Efforts are under way to develop a project utilising cassava for chicken feed here, which should result in an overall reduction of food prices, enhanced food security, and reduced dependency on food and feed imports.

If all goes as planned , by the end of next month a joint public and private sector committee, aimed at spearheading a feasibility study and the overall project implementation, should be installed and the terms of reference finalised for Government’s approval.

Word of this came today as over 50 stakeholders, including processors, farmers, representatives from Pinnacle Feeds Ltd., and regional and international partner organisations met at the Sherbourne Conference Centre for a half-day seminar on ‘Developing Cassava for Food & Feed in Barbados’ .

In addressing the meeting, Minister of Agriculture and Rural Development, Senator Haynesley Benn, pledged Government’s commitment to the project, while urging practitioners to play their part to expedite the process.

“Whatever there is and whatever it will take to make this venture become a reality, let us put it on the table…let us make sure that in a year or so we can boast of locally produced feed from cassava as opposed to corn,” he encouraged.

Minister Benn, who admitted that he was “heartened by what he was hearing”, spoke of follow-up discussions with the Prime Minister, whom he described as being “keen on this process as well.”

Describing the venture as “exciting”, the Agriculture Minister said he had also held discussions with the Minister of State in the Ministry of Finance and Economic Affairs, Senator Darcy Boyce, regarding the prospects of taking 1,000 acres of land at the Barbados Agricultural Management Co. Ltd. (BAMC) and put it aside for food production. The majority of this would be for cassava production.

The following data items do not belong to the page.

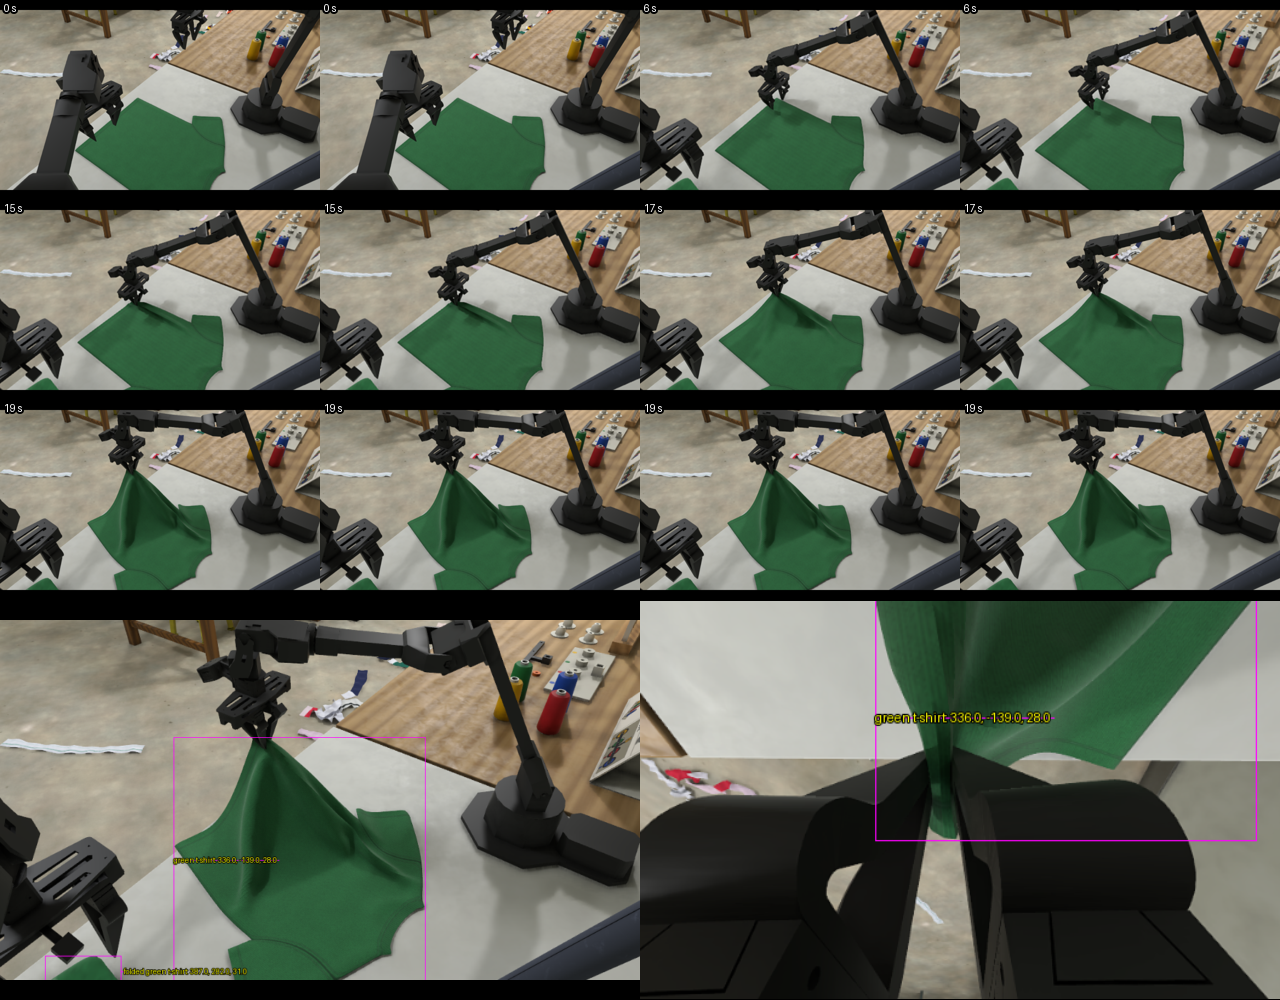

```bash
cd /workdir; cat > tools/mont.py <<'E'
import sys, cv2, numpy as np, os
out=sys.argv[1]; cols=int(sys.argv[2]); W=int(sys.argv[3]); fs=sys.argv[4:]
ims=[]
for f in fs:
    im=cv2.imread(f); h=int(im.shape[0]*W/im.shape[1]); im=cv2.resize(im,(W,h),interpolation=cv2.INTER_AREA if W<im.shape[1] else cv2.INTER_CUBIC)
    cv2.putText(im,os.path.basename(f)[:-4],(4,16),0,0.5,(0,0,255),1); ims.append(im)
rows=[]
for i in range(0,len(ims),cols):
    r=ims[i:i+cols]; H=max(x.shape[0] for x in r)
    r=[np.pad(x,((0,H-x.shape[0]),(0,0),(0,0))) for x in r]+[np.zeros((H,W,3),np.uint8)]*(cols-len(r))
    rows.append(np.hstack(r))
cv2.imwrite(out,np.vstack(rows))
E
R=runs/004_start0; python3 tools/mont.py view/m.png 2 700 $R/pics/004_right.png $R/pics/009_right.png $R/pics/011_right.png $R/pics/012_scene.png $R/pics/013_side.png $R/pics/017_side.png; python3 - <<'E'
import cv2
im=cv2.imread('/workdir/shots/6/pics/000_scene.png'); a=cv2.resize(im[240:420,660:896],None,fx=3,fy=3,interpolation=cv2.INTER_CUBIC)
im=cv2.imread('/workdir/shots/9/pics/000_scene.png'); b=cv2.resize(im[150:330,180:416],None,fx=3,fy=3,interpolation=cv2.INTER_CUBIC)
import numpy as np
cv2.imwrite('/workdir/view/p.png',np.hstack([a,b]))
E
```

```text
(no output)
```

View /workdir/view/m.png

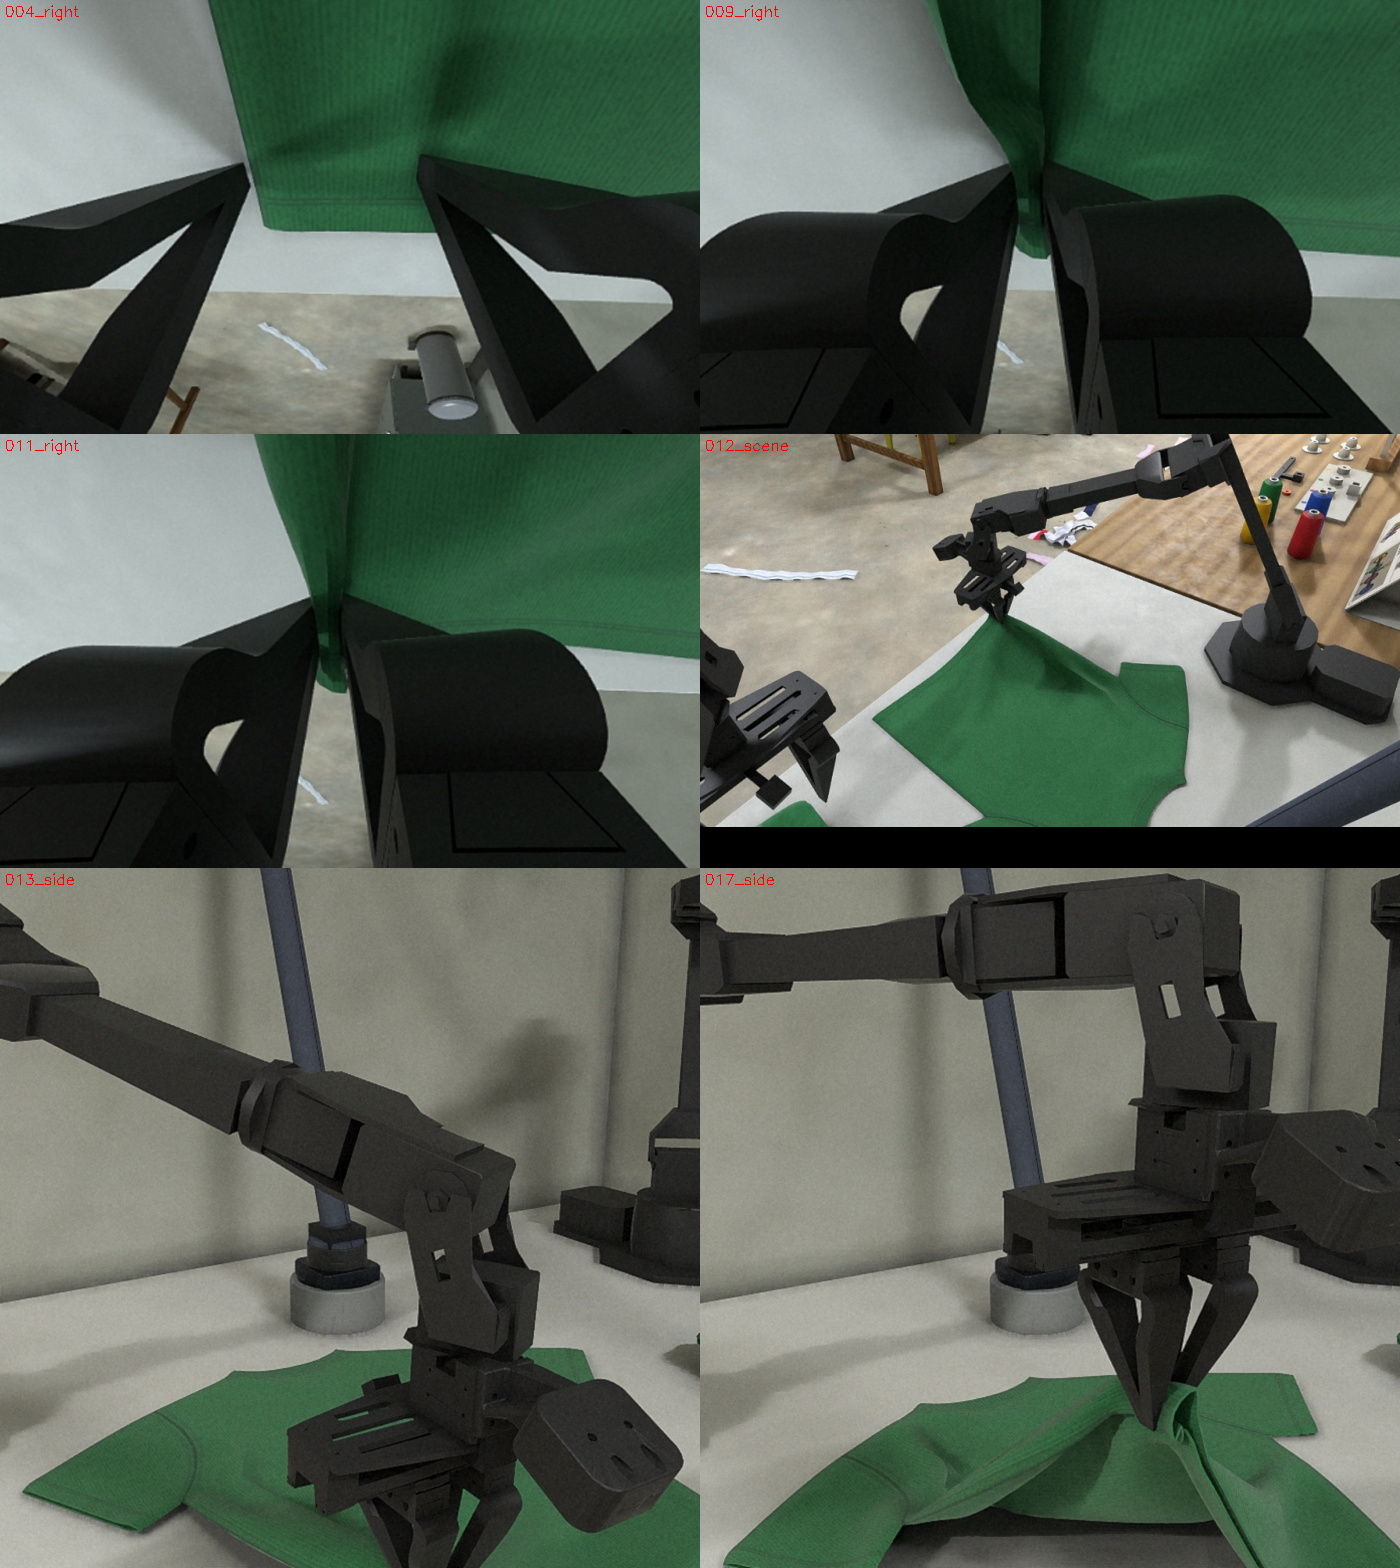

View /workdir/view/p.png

“Let us put our hands to the plough and our heads together,” he urged, while imploring industry personnel to avail themselves of the rebates and incentives offered by Government.

In addressing the seminar, President of the BAS, Wendell Clarke, alluded to the rising cost of chicken feed, charging that the time had passed when extra money could be used to purchase feed, since one now required a “bank loan” to do so.

“It is expedient that we have seminars like this, since we have no choice but to find ways and means of reducing input costs, of which feed is primary,” he said.

The BAS President , who expressed the hope that the project would be expedited in a timely fashion, called for a fact-finding team to be sent to Columbia in an effort to gauge best practices for adoption here.

In delivering a presentation on ‘Barbados Cassava & Sweet Potato Industry – Consumption, Production, Trade, Opportunities & Challenges’, Chief Agricultural Officer , Barton Clarke , estimated the current level of local cassava production at about $1 million, with the current demand for cassava flour standing at 3, 628. 74 kg (8,000 pounds) per month, while the current supply was “significantly less.”

While there is a definite opportunity, Mr. Clarke cited pests and diseases, land availability, water, harvesting, the food versus feed/ fuel dilemma, and improving the nutritional content of cassava as among the major challenges.

In terms of land, he stressed that with at least 1,700 hectares needed to produce cassava, the question was where it would come from, and whether one would replace sugar cane with cassava production or utilise idle lands.

“Is it more prudent to grow cassava and feed it to the chickens or eat it directly? Those are the questions we will have to ask ourselves,” he added.

Mr. Clarke listed a tissue culture lab, the Government’s Analytical Lab, a designated officer, researchers, extension officers, land and equipment as among the resources which would be made available by Government to prospective farmers. He said commitment, markets for production, land, management skills, financing, feed manufacturing and research capability could be possible contributions from the private sector.